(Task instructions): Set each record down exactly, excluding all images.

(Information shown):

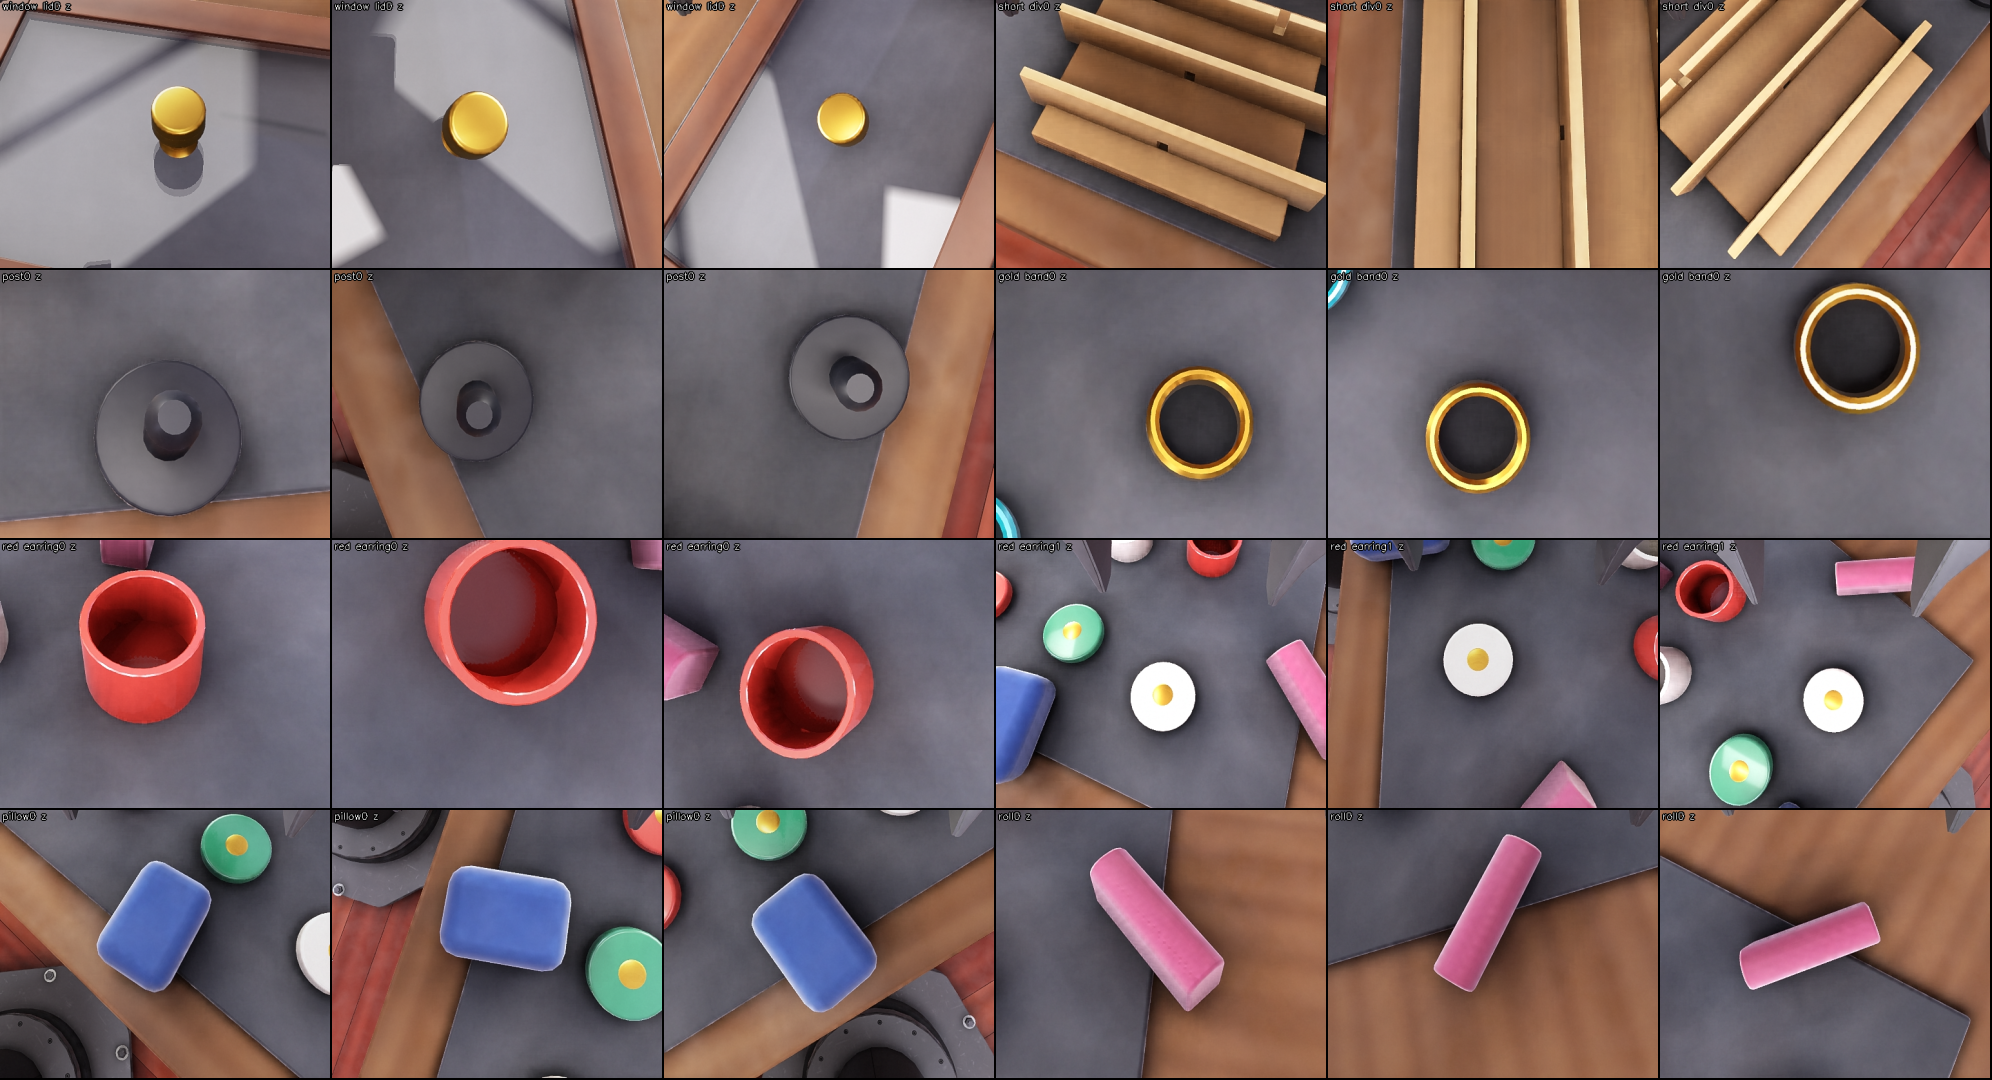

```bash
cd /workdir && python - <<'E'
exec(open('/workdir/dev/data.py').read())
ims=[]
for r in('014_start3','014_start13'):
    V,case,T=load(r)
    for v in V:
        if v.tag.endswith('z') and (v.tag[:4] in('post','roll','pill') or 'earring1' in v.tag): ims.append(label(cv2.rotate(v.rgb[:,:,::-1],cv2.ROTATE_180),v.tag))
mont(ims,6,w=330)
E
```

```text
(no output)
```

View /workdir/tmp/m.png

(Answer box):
```bash
cd /workdir && python - <<'E'
exec(open('/workdir/dev/data.py').read())
ims=[]
for r in('014_start3','014_start13'):
    V,case,T=load(r)
    for v in V:
        if v.tag.endswith('z') and (v.tag[:4] in('post','roll','pill') or 'earring1' in v.tag): ims.append(label(cv2.rotate(v.rgb[:,:,::-1],cv2.ROTATE_180),v.tag))
mont(ims,6,w=330)
E
```

```text
(no output)
```

View /workdir/tmp/m.png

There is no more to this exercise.